Masakan yang dipesan Han Lin sudah tiba dan terpaksa Han Lin menghentikan perhatiannya terhadap percakapan itu dan pulang. Akan tetapi apa yang didengarnya sudah lebih dari cukup. Amat berkesan didalam hatinya. Dia tahu bahwa para pejabat pengurus ujian bertindak curang korup, makan suapan sehingga yang lulus menjadi sarjana hanya anak-anak orang kaya saja yang sebenarnya bodoh. Mereka kini menghadapi meja makan berdua saja. Chai Li dan Han Lin.

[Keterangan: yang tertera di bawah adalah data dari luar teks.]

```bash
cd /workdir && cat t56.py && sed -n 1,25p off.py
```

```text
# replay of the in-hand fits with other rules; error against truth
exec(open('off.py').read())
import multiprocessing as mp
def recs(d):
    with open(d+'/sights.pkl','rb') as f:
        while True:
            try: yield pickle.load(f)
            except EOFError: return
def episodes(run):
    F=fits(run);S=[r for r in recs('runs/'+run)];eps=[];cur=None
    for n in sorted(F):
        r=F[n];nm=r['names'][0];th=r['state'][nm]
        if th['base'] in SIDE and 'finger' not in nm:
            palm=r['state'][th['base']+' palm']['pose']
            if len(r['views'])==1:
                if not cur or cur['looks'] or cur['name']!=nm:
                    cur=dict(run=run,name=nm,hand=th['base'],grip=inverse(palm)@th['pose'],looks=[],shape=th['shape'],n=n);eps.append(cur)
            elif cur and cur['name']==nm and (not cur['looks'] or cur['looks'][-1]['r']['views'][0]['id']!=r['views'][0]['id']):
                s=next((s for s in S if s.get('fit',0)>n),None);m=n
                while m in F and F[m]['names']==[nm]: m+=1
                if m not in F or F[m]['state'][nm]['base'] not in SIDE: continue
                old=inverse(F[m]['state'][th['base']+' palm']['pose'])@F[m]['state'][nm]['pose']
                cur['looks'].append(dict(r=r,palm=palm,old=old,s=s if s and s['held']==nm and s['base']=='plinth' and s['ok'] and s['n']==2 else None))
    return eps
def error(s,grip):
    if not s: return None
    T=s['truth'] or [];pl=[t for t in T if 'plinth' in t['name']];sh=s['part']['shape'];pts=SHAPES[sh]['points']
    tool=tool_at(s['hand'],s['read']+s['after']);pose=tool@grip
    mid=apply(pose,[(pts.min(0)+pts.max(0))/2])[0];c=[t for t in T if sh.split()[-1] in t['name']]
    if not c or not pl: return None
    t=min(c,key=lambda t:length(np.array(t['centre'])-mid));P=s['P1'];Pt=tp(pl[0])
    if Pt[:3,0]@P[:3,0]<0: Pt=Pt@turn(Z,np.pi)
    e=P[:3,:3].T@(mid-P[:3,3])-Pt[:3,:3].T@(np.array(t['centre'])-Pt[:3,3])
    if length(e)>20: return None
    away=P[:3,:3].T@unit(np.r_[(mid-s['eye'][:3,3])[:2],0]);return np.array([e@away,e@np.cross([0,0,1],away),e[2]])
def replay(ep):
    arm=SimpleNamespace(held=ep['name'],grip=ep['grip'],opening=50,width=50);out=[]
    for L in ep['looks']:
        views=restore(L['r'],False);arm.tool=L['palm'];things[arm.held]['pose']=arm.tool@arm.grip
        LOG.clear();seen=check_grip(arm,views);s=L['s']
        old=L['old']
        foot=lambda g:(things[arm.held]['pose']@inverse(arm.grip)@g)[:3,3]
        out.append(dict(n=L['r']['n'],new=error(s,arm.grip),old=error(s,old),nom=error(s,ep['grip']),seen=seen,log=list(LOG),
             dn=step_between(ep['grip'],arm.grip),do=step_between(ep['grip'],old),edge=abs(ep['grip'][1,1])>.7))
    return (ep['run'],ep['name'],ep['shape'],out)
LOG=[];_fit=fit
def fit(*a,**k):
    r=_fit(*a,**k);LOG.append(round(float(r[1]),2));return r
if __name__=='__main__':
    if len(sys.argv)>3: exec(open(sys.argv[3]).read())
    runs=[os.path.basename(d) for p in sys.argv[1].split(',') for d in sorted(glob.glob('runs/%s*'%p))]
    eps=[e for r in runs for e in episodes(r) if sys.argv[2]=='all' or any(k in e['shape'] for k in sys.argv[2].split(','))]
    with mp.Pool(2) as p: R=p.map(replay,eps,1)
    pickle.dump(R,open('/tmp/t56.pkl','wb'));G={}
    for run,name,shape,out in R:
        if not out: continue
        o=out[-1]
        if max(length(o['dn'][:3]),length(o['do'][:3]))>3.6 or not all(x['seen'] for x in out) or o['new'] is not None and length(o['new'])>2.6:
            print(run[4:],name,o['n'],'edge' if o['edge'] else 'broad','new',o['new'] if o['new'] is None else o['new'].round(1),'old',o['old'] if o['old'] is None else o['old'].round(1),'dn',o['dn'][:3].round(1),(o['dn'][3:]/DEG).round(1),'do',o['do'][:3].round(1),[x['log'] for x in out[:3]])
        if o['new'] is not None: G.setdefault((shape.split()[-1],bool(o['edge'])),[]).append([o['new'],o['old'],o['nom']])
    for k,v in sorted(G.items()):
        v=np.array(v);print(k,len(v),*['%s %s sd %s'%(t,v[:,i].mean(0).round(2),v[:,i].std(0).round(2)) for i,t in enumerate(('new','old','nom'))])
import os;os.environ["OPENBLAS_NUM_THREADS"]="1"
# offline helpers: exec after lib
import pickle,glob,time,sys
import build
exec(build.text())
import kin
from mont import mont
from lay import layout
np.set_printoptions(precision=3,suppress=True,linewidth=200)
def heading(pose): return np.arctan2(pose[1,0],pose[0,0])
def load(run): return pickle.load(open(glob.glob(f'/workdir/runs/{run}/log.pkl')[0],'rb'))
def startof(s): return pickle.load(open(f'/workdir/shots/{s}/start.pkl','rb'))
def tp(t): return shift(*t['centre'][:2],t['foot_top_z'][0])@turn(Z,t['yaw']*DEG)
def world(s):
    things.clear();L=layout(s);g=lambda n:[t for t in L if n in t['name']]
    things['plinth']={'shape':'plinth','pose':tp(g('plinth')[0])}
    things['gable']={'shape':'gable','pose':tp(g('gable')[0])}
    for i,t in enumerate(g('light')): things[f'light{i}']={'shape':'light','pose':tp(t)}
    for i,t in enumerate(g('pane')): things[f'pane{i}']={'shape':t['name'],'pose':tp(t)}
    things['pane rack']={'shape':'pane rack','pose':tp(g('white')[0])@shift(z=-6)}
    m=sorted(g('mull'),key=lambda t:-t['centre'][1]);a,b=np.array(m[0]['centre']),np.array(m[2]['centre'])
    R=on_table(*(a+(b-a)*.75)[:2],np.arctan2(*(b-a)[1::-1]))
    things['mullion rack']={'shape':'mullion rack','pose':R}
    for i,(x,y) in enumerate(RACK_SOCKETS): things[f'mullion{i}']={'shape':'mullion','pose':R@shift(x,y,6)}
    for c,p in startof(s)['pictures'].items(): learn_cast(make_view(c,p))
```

Ketika Chai Li mengajak Bibi Cu, janda pemilik rumah untuk makan bersama, Bibi Cu menolak dan tertawa.
"Kalian berdua makanlah, aku tidak ingin mengganggu kalian ibu dan anak,"
Chai Li mengajak puteranya maka minum sepuasnya: Nyonya itu tampak gembira bukan main, wajahnya yang masih tampak cantik dan segar itu bersinar sinar dan berseri penuh senyum. Setelah mereka selesai makan, barulah Chai Li bicara melalui tulisannya di atas kartu yang telah ia persiapkan sebelumnya karena ia hendak bicara banyak kepada anaknya itu.
"Han Lin, hari ini adalah hari lahirmu yang ke sepuluh! Karena itulah engkau kuajak merayakannya dengan makan enak. Dan bukan itu saja. Sebagai hadiah ulang tahunmu, engkau akan mengetahui semua tentang keadaan dirimu, tentang asal usulmu."
Han Lin menjadi gembira bukan main. sudah sering dia bertanya kepada ibunya tentang riwayat hidupnya, tentang ayahnya, akan tetapi ibunya selalu mengelak dan menyatakan belum tiba waktunya untuk memberi tahu. Dia segera duduk dengan baik dan tegak, siap membaca apa yang akan ditulis ibunya di atas kertas itu. Chai Li memang sudah mempersiapkan kertas dan alat tulis.
"Han Lin, dahulu ibumu ini adalah seorang Puteri Mongol, keponakan dari kepala suku Kapokai Khan Yang Besar, Paman kakekmu itu adalah seorang kepala suku yang gagah perkasa, bahkan kakekmu pernah menawan Kaisar Cheng Tung yang masih muda dari Kerajaan Beng. Kakekmu tidak membunuh Kaisar Cheng Tung yang gagah berani itu, bahkan menjadikannya tamu agung. Paman Kapokai Khan menyuruh aku untuk melayani Kaisar Cheng Tung dengan baik-baik. Akhirnya Kaisar Cheng Tung dan aku saling jatuh cinta dan kami menjadi suami isteri."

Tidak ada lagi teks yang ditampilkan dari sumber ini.